Paris-based internet-of-things firm Sequans Communications (ticker SQNS) is the latest publicly traded firm to launch a Bitcoin treasury initiative, according to an announcement on Monday.

The firm plans to fund its purchases through nearly $385 million worth of private placement deals, including debt and equity offerings. Sequans plans to offer approximately $195 million in equity securities and $189 million worth of convertible bonds, taking a play from Strategy’s equity and debt-fueled acquisition playbook.

"Our bitcoin treasury strategy reflects our strong conviction in bitcoin as a premier asset and a compelling long-term investment," Sequans CEO Georges Karam said in a statement. "We believe bitcoin’s unique characteristics will enhance our financial resilience and deliver significant value to our shareholders."

Sequans is one of the latest firms to pursue a crypto treasury strategy, which essentially offers investors a leveraged trade on crypto assets. In recent months, there has been a bevy of publicly traded firms that have announced plans to sell shares and raise funds through debt to purchase crypto — including, most recently, an Anthony Pompliano-supported effort ProCap Financial.

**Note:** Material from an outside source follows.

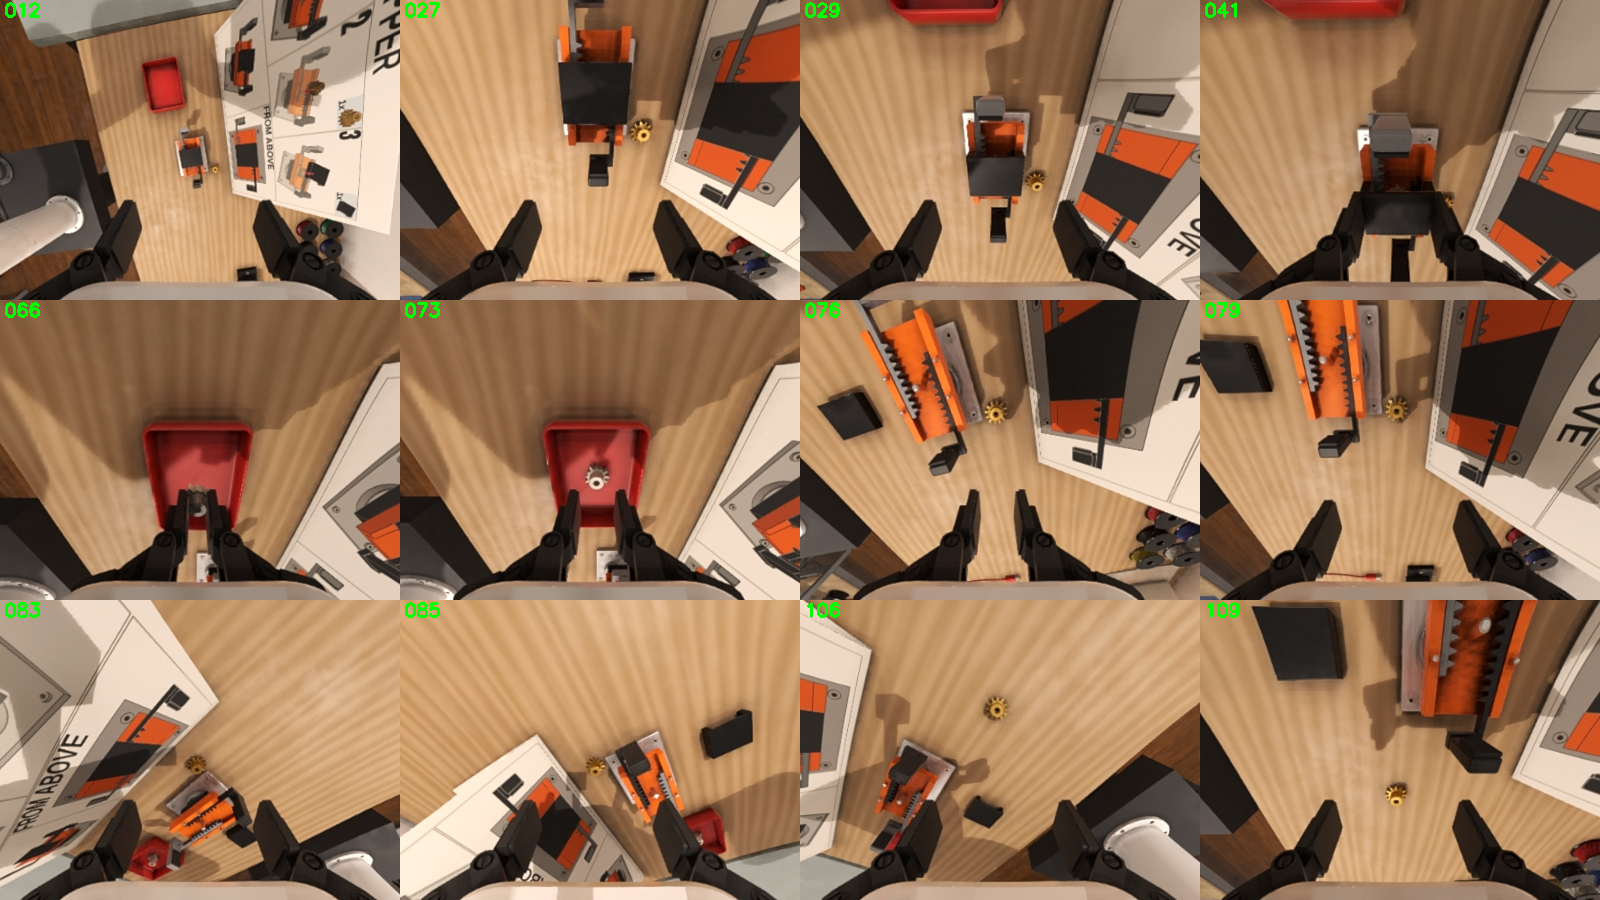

Swan Bitcoin, the crypto financial services firm, will advise the company on its Bitcoin treasury scheme. Northland Capital Markets, B. Riley Securities, and Yorkville Securities served as placement agents for Sequans’s offering. The financing deal is expected to close by July 1, according to its announcement.

Sequans, founded in 2003, is a semiconductor company specializing in wireless cellular technology and the transition to 5G. The company has a $40 million market cap, and its shares fell 12% to $1.62 in Monday's trading session.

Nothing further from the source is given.